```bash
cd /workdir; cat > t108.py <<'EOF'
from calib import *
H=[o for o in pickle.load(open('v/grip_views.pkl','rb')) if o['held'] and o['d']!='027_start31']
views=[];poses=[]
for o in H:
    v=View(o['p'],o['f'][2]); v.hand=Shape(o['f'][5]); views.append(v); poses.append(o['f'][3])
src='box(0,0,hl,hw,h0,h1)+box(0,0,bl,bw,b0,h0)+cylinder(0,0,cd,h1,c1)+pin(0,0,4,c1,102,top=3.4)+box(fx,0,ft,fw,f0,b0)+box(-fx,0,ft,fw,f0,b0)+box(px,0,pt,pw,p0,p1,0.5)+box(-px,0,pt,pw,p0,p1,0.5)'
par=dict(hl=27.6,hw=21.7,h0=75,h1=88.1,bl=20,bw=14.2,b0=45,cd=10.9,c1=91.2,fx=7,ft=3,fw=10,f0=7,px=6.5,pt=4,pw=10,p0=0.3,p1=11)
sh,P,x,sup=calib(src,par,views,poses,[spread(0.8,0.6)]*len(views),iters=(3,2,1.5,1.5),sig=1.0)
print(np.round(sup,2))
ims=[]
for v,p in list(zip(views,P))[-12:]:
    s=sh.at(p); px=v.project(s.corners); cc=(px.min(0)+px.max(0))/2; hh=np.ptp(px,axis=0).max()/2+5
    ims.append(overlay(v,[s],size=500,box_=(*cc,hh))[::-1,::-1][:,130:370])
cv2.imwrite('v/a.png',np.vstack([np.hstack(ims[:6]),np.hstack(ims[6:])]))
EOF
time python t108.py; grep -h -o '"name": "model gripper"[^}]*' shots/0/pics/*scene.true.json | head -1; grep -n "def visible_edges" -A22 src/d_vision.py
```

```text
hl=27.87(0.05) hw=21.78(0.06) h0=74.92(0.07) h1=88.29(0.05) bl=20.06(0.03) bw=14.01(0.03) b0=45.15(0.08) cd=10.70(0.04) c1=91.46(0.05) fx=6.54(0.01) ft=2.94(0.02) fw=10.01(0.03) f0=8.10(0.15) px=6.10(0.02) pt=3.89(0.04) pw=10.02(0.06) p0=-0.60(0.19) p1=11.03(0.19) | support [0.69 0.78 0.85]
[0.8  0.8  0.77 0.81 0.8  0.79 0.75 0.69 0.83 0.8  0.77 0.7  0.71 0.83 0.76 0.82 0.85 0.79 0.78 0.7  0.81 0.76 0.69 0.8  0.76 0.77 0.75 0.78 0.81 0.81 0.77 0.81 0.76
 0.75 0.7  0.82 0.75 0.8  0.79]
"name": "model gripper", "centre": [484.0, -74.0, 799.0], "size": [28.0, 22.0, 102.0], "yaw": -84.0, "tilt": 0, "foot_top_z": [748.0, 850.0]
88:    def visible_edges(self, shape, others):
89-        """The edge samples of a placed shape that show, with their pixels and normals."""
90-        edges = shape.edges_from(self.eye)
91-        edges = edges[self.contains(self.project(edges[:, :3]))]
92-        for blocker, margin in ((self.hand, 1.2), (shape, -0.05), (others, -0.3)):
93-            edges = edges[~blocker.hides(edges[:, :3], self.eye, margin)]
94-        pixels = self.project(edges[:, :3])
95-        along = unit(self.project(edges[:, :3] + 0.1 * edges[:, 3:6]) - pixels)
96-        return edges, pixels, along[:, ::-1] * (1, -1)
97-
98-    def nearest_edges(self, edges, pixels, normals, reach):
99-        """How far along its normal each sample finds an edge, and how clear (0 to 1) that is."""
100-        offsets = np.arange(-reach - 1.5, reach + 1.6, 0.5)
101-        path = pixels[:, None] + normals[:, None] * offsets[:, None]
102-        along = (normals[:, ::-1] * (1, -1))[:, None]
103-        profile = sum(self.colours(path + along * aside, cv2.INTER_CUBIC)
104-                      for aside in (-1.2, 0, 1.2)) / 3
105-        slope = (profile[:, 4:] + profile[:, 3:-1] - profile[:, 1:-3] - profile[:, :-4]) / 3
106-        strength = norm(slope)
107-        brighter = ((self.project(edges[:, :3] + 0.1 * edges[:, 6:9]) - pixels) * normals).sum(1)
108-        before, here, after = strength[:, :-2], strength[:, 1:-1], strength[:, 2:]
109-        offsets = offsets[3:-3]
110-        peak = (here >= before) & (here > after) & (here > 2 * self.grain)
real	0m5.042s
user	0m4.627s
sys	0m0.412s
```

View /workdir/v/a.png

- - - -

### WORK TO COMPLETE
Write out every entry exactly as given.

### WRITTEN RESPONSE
```bash
cd /workdir; cat > t108.py <<'EOF'
from calib import *
H=[o for o in pickle.load(open('v/grip_views.pkl','rb')) if o['held'] and o['d']!='027_start31']
views=[];poses=[]
for o in H:
    v=View(o['p'],o['f'][2]); v.hand=Shape(o['f'][5]); views.append(v); poses.append(o['f'][3])
src='box(0,0,hl,hw,h0,h1)+box(0,0,bl,bw,b0,h0)+cylinder(0,0,cd,h1,c1)+pin(0,0,4,c1,102,top=3.4)+box(fx,0,ft,fw,f0,b0)+box(-fx,0,ft,fw,f0,b0)+box(px,0,pt,pw,p0,p1,0.5)+box(-px,0,pt,pw,p0,p1,0.5)'
par=dict(hl=27.6,hw=21.7,h0=75,h1=88.1,bl=20,bw=14.2,b0=45,cd=10.9,c1=91.2,fx=7,ft=3,fw=10,f0=7,px=6.5,pt=4,pw=10,p0=0.3,p1=11)
sh,P,x,sup=calib(src,par,views,poses,[spread(0.8,0.6)]*len(views),iters=(3,2,1.5,1.5),sig=1.0)
print(np.round(sup,2))
ims=[]
for v,p in list(zip(views,P))[-12:]:
    s=sh.at(p); px=v.project(s.corners); cc=(px.min(0)+px.max(0))/2; hh=np.ptp(px,axis=0).max()/2+5
    ims.append(overlay(v,[s],size=500,box_=(*cc,hh))[::-1,::-1][:,130:370])
cv2.imwrite('v/a.png',np.vstack([np.hstack(ims[:6]),np.hstack(ims[6:])]))
EOF
time python t108.py; grep -h -o '"name": "model gripper"[^}]*' shots/0/pics/*scene.true.json | head -1; grep -n "def visible_edges" -A22 src/d_vision.py
```

```text
hl=27.87(0.05) hw=21.78(0.06) h0=74.92(0.07) h1=88.29(0.05) bl=20.06(0.03) bw=14.01(0.03) b0=45.15(0.08) cd=10.70(0.04) c1=91.46(0.05) fx=6.54(0.01) ft=2.94(0.02) fw=10.01(0.03) f0=8.10(0.15) px=6.10(0.02) pt=3.89(0.04) pw=10.02(0.06) p0=-0.60(0.19) p1=11.03(0.19) | support [0.69 0.78 0.85]
[0.8  0.8  0.77 0.81 0.8  0.79 0.75 0.69 0.83 0.8  0.77 0.7  0.71 0.83 0.76 0.82 0.85 0.79 0.78 0.7  0.81 0.76 0.69 0.8  0.76 0.77 0.75 0.78 0.81 0.81 0.77 0.81 0.76
 0.75 0.7  0.82 0.75 0.8  0.79]
"name": "model gripper", "centre": [484.0, -74.0, 799.0], "size": [28.0, 22.0, 102.0], "yaw": -84.0, "tilt": 0, "foot_top_z": [748.0, 850.0]
88:    def visible_edges(self, shape, others):
89-        """The edge samples of a placed shape that show, with their pixels and normals."""
90-        edges = shape.edges_from(self.eye)
91-        edges = edges[self.contains(self.project(edges[:, :3]))]
92-        for blocker, margin in ((self.hand, 1.2), (shape, -0.05), (others, -0.3)):
93-            edges = edges[~blocker.hides(edges[:, :3], self.eye, margin)]
94-        pixels = self.project(edges[:, :3])
95-        along = unit(self.project(edges[:, :3] + 0.1 * edges[:, 3:6]) - pixels)
96-        return edges, pixels, along[:, ::-1] * (1, -1)
97-
98-    def nearest_edges(self, edges, pixels, normals, reach):
99-        """How far along its normal each sample finds an edge, and how clear (0 to 1) that is."""
100-        offsets = np.arange(-reach - 1.5, reach + 1.6, 0.5)
101-        path = pixels[:, None] + normals[:, None] * offsets[:, None]
102-        along = (normals[:, ::-1] * (1, -1))[:, None]
103-        profile = sum(self.colours(path + along * aside, cv2.INTER_CUBIC)
104-                      for aside in (-1.2, 0, 1.2)) / 3
105-        slope = (profile[:, 4:] + profile[:, 3:-1] - profile[:, 1:-3] - profile[:, :-4]) / 3
106-        strength = norm(slope)
107-        brighter = ((self.project(edges[:, :3] + 0.1 * edges[:, 6:9]) - pixels) * normals).sum(1)
108-        before, here, after = strength[:, :-2], strength[:, 1:-1], strength[:, 2:]
109-        offsets = offsets[3:-3]
110-        peak = (here >= before) & (here > after) & (here > 2 * self.grain)
real	0m5.042s
user	0m4.627s
sys	0m0.412s
```

View /workdir/v/a.png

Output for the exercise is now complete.